Large companies are stuck in exactly the cycle I described above. Someone proposes using AI for a specific workflow. That triggers a security review. A legal assessment. A vendor evaluation. An ethical review board. A pilot program proposal. A steering committee decision. By the time all of that clears, the small company down the street has already shipped, iterated, and shipped again.

The small company's advantage isn't better technology or smarter people. It's the absence of the permission tax. No layers of procedures slowing them down. No ego battles over who owns the AI strategy. No political fights with stakeholders who think it's their right to approve every experiment.

This is why small companies will close the gap on large ones faster than most executives expect. The bottleneck was never the technology. It was always the organization.

Fighting back

I'm not going to pretend there's a simple fix. You can't eliminate organizational gravity by reading a blog post. But there are things that actually help.

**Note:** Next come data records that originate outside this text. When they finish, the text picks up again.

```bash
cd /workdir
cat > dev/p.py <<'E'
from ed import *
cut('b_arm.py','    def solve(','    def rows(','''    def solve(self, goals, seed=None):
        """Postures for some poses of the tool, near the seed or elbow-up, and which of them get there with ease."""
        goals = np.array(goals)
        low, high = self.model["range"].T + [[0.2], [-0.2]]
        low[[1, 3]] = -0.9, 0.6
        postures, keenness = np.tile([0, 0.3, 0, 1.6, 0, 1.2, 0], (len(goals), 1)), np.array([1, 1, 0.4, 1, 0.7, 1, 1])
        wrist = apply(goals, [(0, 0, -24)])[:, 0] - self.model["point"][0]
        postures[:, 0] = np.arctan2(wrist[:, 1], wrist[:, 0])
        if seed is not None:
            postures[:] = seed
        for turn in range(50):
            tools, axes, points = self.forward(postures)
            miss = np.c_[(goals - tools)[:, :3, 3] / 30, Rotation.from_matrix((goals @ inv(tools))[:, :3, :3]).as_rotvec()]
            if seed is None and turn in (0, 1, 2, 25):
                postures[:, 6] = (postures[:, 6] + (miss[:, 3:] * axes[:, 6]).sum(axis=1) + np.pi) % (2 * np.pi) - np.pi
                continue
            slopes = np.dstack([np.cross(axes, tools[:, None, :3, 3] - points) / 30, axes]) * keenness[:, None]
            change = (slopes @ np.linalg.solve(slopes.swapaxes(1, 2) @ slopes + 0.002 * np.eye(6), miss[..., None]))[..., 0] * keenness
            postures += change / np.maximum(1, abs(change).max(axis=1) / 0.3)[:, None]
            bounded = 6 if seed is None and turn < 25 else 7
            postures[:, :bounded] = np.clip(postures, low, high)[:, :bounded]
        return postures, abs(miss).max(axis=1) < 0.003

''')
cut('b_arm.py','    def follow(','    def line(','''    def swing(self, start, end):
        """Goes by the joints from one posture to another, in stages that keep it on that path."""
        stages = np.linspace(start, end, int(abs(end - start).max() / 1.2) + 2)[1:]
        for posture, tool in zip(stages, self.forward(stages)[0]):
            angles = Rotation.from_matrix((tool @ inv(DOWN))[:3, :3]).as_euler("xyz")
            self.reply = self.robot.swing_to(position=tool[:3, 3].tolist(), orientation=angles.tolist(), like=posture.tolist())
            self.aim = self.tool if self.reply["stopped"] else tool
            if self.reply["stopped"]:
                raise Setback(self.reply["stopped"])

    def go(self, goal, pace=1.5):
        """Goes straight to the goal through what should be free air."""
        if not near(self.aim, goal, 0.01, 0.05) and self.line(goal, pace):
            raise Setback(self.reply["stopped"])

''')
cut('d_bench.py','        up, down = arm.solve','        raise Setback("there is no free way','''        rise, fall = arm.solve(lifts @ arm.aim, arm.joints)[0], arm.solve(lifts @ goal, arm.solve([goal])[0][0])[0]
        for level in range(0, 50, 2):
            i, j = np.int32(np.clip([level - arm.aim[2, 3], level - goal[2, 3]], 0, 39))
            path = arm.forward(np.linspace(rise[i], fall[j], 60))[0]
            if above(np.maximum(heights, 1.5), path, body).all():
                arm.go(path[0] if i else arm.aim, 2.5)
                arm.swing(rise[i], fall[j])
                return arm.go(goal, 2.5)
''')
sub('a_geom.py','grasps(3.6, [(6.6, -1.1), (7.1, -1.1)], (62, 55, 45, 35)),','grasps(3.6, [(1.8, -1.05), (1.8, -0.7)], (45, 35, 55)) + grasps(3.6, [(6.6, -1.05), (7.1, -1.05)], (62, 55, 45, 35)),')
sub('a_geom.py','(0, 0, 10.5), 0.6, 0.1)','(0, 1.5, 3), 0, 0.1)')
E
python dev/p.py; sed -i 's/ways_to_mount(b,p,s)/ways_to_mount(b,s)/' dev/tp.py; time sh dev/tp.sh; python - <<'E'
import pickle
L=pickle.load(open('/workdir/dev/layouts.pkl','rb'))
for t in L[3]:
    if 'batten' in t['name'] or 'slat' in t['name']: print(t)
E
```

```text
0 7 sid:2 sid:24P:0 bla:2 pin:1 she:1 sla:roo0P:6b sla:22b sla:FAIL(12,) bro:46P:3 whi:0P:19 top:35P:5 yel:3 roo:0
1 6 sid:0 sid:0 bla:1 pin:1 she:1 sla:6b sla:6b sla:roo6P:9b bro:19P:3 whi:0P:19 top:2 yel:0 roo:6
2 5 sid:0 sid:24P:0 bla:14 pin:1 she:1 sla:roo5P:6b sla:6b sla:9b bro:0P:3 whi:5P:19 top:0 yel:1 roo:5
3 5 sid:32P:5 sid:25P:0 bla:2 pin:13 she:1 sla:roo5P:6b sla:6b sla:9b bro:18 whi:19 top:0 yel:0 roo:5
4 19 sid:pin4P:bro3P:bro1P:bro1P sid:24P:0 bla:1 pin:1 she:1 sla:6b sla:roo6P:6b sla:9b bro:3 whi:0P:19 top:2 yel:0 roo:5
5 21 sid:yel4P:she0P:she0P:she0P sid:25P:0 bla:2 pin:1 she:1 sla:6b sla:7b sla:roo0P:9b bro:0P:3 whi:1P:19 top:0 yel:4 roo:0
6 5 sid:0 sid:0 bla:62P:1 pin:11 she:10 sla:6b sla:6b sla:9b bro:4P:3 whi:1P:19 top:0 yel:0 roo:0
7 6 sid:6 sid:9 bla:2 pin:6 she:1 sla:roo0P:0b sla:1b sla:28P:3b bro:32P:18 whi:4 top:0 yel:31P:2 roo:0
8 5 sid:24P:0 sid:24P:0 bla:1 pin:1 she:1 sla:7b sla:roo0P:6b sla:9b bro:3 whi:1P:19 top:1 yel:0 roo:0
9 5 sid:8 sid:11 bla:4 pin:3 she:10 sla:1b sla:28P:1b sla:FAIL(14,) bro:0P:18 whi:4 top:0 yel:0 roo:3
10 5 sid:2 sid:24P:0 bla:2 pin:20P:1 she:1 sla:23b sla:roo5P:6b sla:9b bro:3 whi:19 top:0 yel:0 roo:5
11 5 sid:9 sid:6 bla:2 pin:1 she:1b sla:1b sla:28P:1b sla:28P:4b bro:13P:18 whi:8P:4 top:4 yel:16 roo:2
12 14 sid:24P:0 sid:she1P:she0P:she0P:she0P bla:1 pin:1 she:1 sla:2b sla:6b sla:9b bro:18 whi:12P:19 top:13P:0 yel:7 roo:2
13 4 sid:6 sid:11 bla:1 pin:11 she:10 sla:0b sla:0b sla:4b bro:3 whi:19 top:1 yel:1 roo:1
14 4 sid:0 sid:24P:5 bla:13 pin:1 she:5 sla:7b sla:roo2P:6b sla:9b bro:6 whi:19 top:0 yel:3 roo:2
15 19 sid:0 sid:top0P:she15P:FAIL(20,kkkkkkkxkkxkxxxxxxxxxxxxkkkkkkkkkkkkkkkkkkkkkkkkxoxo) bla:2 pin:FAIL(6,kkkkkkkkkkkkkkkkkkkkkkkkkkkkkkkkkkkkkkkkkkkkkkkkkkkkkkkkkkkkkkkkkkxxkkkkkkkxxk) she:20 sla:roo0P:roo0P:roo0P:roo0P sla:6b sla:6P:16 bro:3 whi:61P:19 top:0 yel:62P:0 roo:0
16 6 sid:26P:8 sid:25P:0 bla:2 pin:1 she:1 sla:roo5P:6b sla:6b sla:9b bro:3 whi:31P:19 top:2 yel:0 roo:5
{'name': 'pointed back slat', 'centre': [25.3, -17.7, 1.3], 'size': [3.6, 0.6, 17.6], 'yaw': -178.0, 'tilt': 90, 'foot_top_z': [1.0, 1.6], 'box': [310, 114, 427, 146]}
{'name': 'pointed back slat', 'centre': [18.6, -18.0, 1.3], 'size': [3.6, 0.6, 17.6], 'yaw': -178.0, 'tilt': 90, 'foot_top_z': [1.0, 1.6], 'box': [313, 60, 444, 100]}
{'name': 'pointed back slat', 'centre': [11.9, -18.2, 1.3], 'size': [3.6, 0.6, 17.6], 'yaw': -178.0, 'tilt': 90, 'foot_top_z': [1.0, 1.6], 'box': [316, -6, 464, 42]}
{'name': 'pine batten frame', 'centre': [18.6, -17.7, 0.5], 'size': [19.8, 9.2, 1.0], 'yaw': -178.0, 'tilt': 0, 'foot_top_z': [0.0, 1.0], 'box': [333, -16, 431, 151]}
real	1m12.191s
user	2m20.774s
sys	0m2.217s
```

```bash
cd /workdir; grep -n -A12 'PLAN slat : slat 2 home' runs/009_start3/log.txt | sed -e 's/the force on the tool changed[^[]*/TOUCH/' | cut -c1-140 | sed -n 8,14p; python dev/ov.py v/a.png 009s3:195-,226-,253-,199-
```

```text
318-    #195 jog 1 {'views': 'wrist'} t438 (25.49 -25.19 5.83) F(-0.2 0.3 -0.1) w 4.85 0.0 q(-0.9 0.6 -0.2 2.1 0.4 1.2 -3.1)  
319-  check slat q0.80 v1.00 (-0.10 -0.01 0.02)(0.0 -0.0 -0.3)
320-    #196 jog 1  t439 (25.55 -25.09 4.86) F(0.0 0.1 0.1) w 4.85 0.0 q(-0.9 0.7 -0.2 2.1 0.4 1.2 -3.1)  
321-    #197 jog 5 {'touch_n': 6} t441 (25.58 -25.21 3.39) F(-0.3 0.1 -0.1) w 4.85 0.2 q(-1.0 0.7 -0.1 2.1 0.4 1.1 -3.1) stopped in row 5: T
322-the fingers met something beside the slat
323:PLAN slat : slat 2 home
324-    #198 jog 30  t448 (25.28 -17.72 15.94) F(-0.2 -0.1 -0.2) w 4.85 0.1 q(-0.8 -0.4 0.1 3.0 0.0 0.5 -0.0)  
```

Measure time-to-ship, not time-to-build. Most teams track development velocity. Nobody tracks how long it takes from "this is a good idea" to "customers are using it." Start measuring that, and the permission tax becomes visible. My FAQ example? The build was 20% of the total timeline. That ratio should alarm anyone paying attention.

When a team wants to expand, challenge the assumption that more people is the answer. What could you stop doing instead? What could you simplify? A focused team of 6 doing 3 things well will always outperform a team of 15 doing 8 things poorly. Descope before you hire.

Protect team autonomy like it's the most valuable thing you have. Because it is. Every approval chain you add, every "just loop in" you request, every governance layer you introduce costs something. Sometimes that cost is justified. Often it's not. Default to trust and course-correct when needed, not the other way around.

The companies that will win aren't the ones with the most people or the biggest budgets. They're the ones where a good idea can go from someone's head to a customer's hands without passing through a gauntlet of meetings, reviews, and political negotiations first.

The permission tax is real. And it compounds. The sooner you start reducing it, the more you'll actually ship.